Cogió el libro y lo abrió con curiosidad.
—La rebelión de los ángeles. Suena de
maravilla. Francés, ¿no? —ahora la miraba con un nuevo interés—. ¿Eres
francesa?
—No.
—¿Cómo te llamas?
—Farnam.
—¿Farnam qué?
—Ardita Farnam.
—Muy bien, Ardita, no tienes por qué
quedarte ahí de pie, mordiéndote los carrillos. Deberías terminar con esas
costumbres nerviosas ahora que todavía eres joven. Ven aquí y siéntate.
Ardita sacó del bolsillo una pitillera de
jade tallado, extrajo un cigarrillo y lo encendió con estudiada frialdad,
aunque sabía que le temblaba un poco la mano; luego se acercó con sus andares
flexibles, contoneándose, y se sentó en la otra tumbona lanzando una bocanada
de humo hacia la toldilla.
—Tú no puedes echarme de este yate —dijo
con serenidad—; y no debes de ser muy inteligente si piensas que vas a llegar
lejos con él. Mi tío lleva enviando mensajes radiofónicos desde las seis y
media a todos los puntos del océano.
—Hum.
Ardita lo miró rápidamente a la cara y
captó un signo de ansiedad en la curva de los labios, claramente más
pronunciada.
—Me da lo mismo —dijo, encogiéndose de
hombros—. El yate no es mío. No me importa hacer una travesía de dos horas.
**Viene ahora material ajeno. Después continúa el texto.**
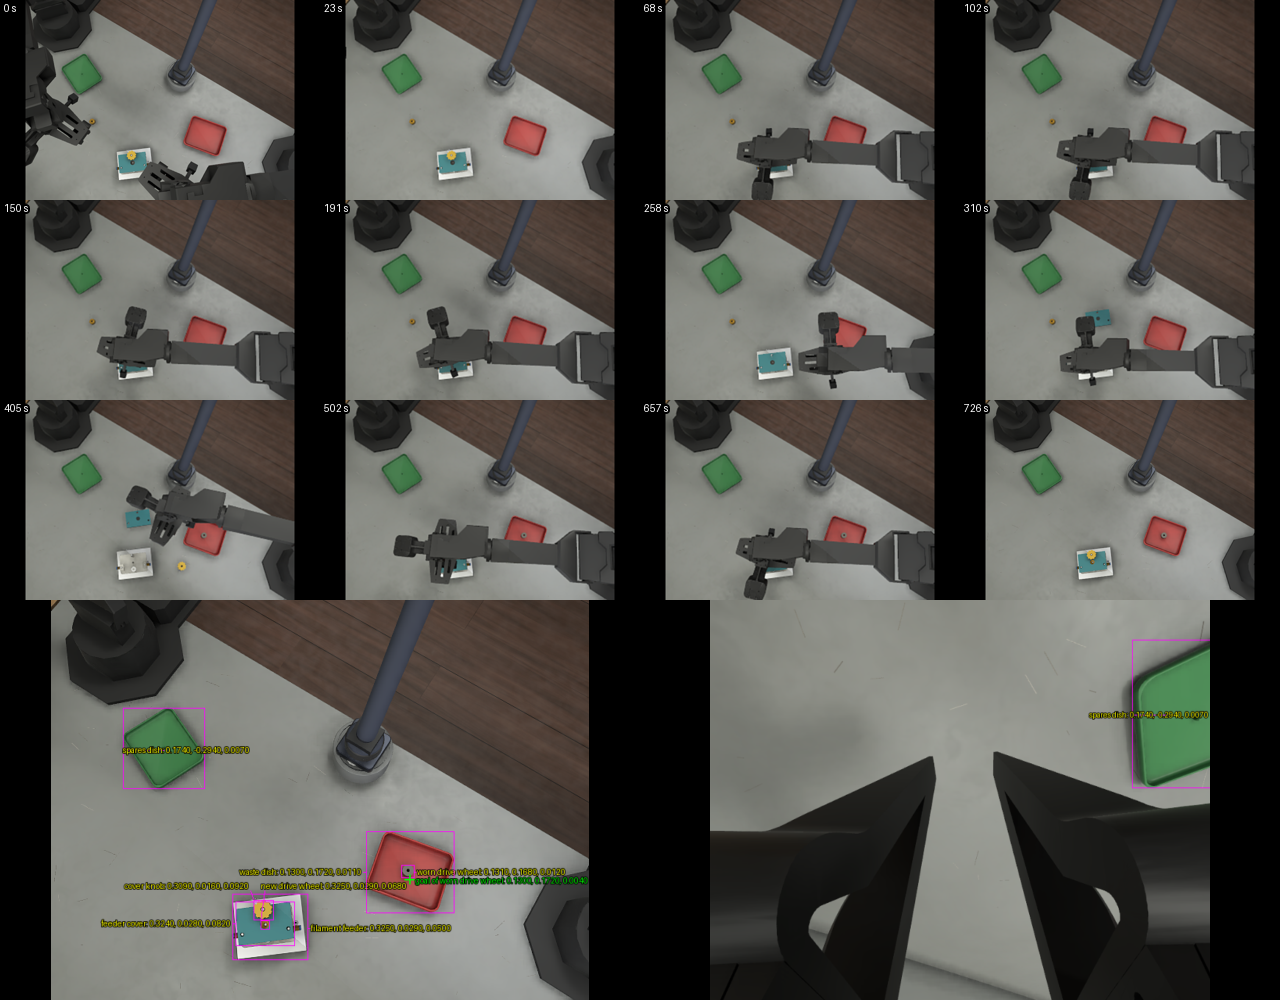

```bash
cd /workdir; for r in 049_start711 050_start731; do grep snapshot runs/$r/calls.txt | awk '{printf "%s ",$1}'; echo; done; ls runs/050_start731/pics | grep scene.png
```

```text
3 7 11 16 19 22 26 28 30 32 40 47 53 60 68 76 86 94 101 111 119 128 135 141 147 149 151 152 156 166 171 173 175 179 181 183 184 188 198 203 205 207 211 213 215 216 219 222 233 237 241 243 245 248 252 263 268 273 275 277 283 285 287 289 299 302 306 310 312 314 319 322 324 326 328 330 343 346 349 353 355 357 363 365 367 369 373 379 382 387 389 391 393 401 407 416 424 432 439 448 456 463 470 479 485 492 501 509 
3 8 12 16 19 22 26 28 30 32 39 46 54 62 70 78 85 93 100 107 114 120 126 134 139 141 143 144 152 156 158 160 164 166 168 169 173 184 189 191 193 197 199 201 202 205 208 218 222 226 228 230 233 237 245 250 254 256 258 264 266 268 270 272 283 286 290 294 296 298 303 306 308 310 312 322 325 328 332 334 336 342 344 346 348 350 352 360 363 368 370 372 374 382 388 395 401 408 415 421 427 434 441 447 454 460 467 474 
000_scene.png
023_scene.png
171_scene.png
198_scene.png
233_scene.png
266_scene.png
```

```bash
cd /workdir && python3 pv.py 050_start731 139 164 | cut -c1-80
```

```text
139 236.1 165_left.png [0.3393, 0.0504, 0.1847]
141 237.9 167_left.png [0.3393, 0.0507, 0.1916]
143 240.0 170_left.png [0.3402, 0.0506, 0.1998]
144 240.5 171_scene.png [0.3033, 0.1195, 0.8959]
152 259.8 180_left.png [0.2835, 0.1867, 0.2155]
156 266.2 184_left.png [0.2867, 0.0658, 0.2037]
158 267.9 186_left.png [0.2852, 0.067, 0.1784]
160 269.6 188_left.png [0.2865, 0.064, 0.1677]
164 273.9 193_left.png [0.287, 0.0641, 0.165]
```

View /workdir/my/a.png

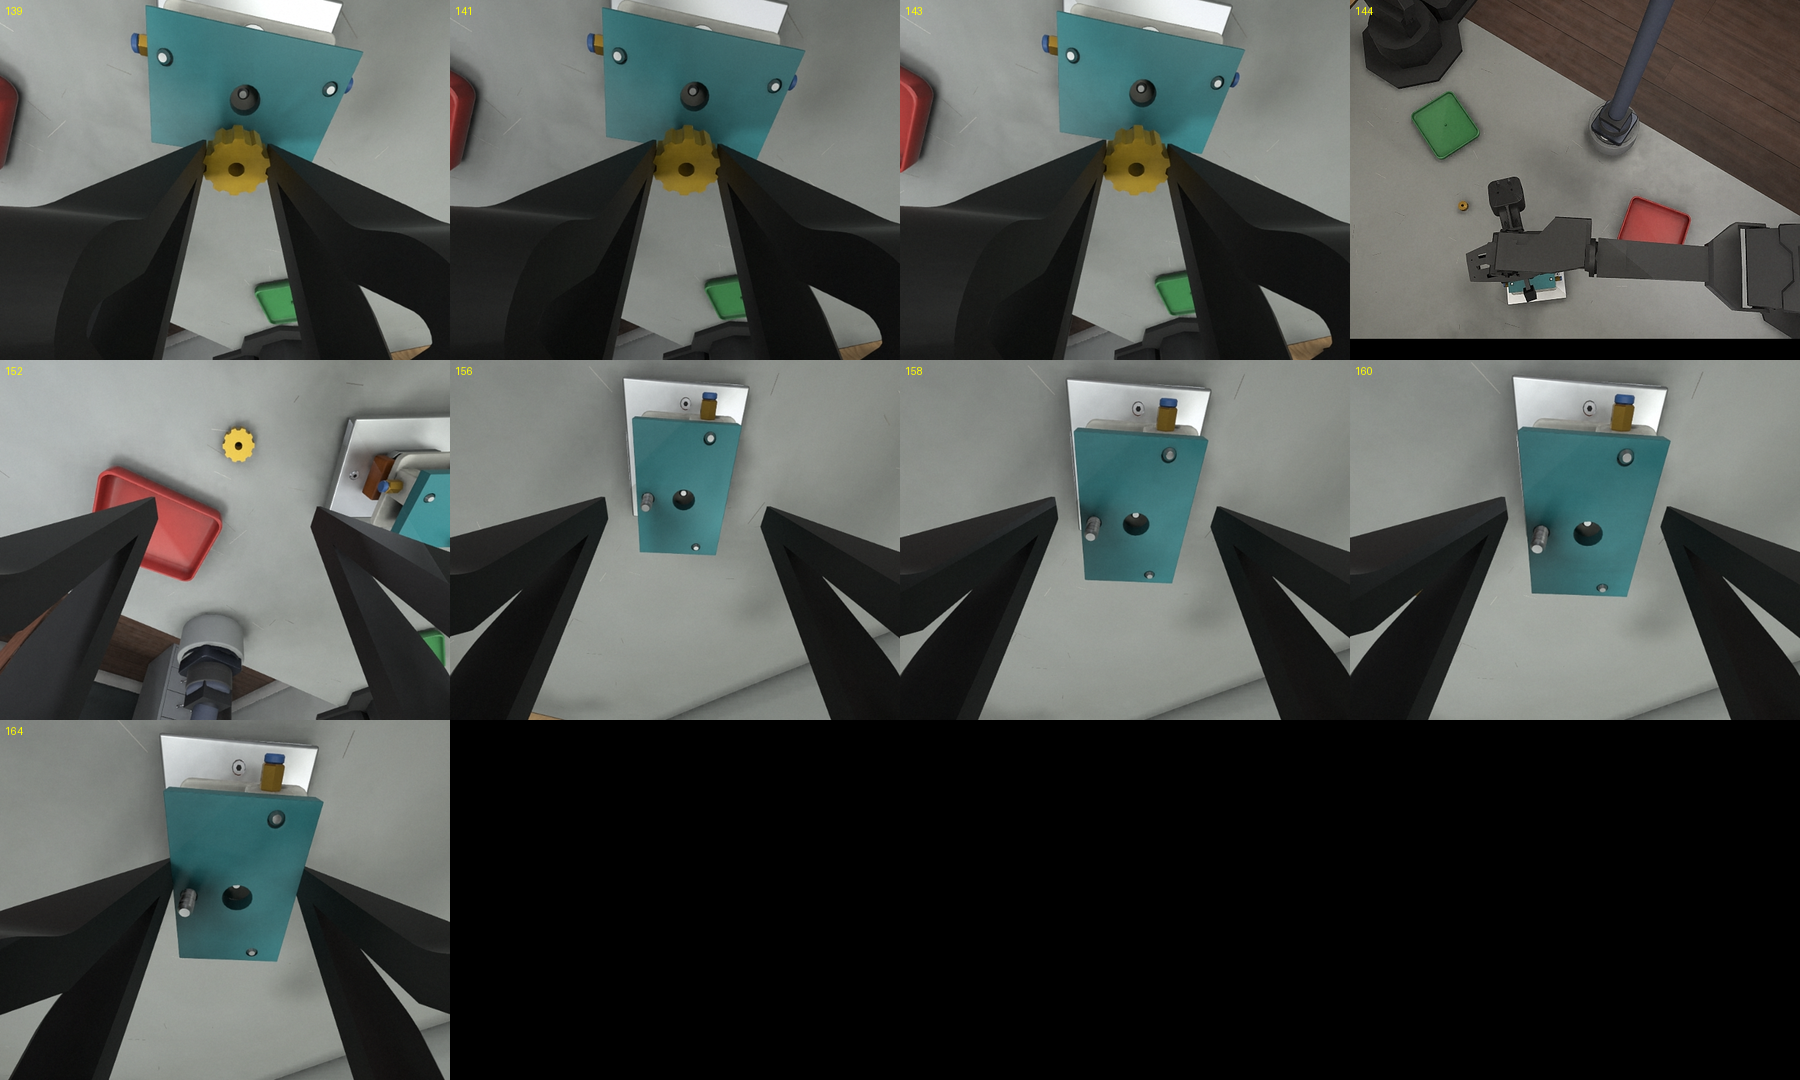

Incluso puedo prestarte el libro para que tengas algo que leer en el barco que
te lleve a Sing Sing. Se rió, desdeñoso.
—Te podías haber ahorrado el consejo. Ni
siquiera sabía que existía este yate cuando preparé este plan. Si no hubiera
sido éste, hubiera sido el siguiente que encontráramos anclado cerca de la
costa.
—¿Quién eres? —preguntó Ardita de
repente—. ¿A qué te dedicas?
—¿Has decidido no desembarcar?
—Ni siquiera se me ha ocurrido.
—Se nos conoce habitualmente —dijo—, a los
siete, como Curtis Carlyle y sus Seis Compadres Negros, hasta hace poco en el
Winter Garden y el Midnight Frolic.
—¿Sois cantantes?
—Lo éramos hasta hoy. En este momento, por
esas bolsas blancas que ves ahí, somos fugitivos de la justicia, y si la
recompensa que ofrecen por nuestra captura no ha alcanzado ya los veinte mil
dólares es que he perdido la intuición.
—¿Qué hay en las bolsas? —preguntó Ardita
con curiosidad.
—Bueno, por el momento diremos que...
arena..., arena de Florida.
III
Diez minutos
después, tras la conversación de Curtis Carlyle con un aterrorizado maquinista,
el yate Narciso navegaba hacia el sur, en un atardecer tropical y balsámico. El
pequeño mulato, Babe, que parecía gozar de la absoluta confianza de Carlyle,
había tomado el mando. El criado y el cocinero del señor Farnam, los únicos
miembros de la tripulación que, además del maquinista, se encontraban a bordo,
después de haber opuesto resistencia meditaban ahora, bien amarrados en sus
literas. Trombón Mose, el negro más grande, se dedicaba con una lata de pintura
a borrar del casco el nombre Narciso, sustituyéndolo por el nombre Hula Hula, y
los demás, reunidos en la popa, jugaban a los dados con un interés cada vez
mayor.
Tras ordenar que prepararan y sirvieran la
cena en cubierta a las siete y media, Carlyle se reunió con Ardita y,
repantingándose en la tumbona, entrecerró los ojos y cayó en un estado de
profundo ensimismamiento.
Ardita lo observó con atención y lo
clasificó inmediatamente como personaje romántico. Aparentaba una imponente
confianza en sí mismo, cimentada sobre una base endeble: bajo la superficie de
cada una de sus decisiones, Ardita descubría una vacilación que estaba en
acusado contraste con el arrogante frunce de sus labios.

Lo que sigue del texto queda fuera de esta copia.